The interactive relationships among differentially expressed genes (lower panels), pathways (middle panels) and immunity response (upper panel) involved in the regulation of folic acid in perinatal Holstein cows. The genes in green represent down-regulated, while genes in red mean up-regulated.
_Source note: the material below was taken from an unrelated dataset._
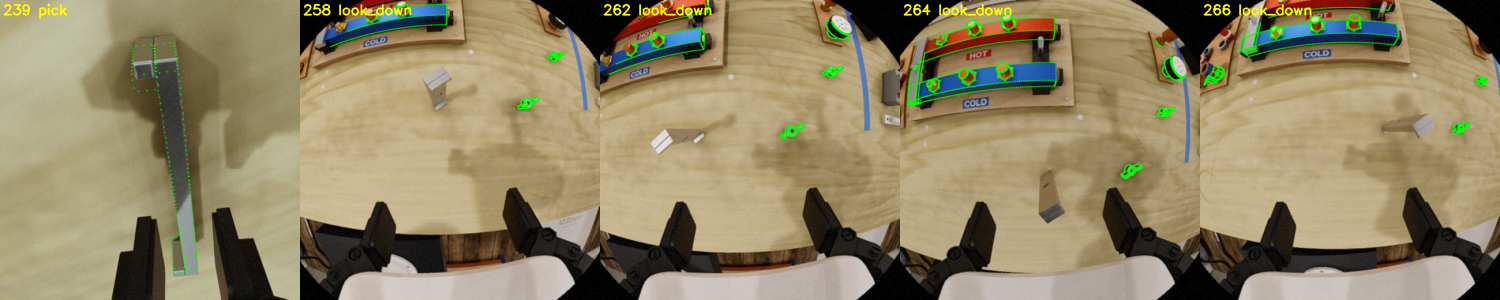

Additionally, the genes regulated in low and control folic acid comparison are underlined.

Table 1

Different biological pathways in response to high, low or non-folic acid supplementation in transition dairy cows

Pathway Genes hits p-value
High vs control
 bta04060: Cytokine-cytokine receptor interaction 34 1.30E-06
 bta04668: TNF signaling pathway 17 3.40E-04
 bta05150: Staphylococcus aureus infection 12 4.00E-04
 bta04062: Chemokine signaling pathway 22 1.70E-03
 bta04640: Hematopoietic cell lineage 13 5.70E-03
 bta03320: PPAR signaling pathway 11 8.20E-03
 bta04610: Complement and coagulation cascades 11 1.20E-02
 bta04514: Cell adhesion molecules 17 1.40E-02
 bta04064: NF-kappa B signaling pathway 11 3.20E-02
 bta05200: Pathways in cancer 32 4.50E-02
Low vs control
 bta04514: Cell adhesion molecules 21 4.20E-09
 bta04668: TNF signaling pathway 15 1.00E-06
 bta05150: Staphylococcus aureus infection 10 2.40E-05
 bta04640: Hematopoietic cell lineage 11 1.70E-04
 bta04610: Complement and coagulation cascades 8 3.60E-03
 bta04060: Cytokine-cytokine receptor interaction 15 4.80E-03
 bta04612: Antigen processing and presentation 7 1.50E-02
 bta04620: Toll-like receptor signaling pathway 8 2.30E-02
 bta04062: Chemokine signaling pathway 11 2.70E-02
High vs low
 bta04640: Hematopoietic cell lineage 14 4.60E-06
 bta04514: Cell adhesion molecules 14 9.80E-04
 bta04060: Cytokine-cytokine receptor interaction 18 1.20E-03
 bta04668: TNF signaling pathway 9 1.90E-02
 bta05202: Transcriptional misregulation in cancer 12 2.00E-02

TNF, tumor necrosis factor; PPAR, peroxisome proliferator-activated receptor; NF, nuclear factor.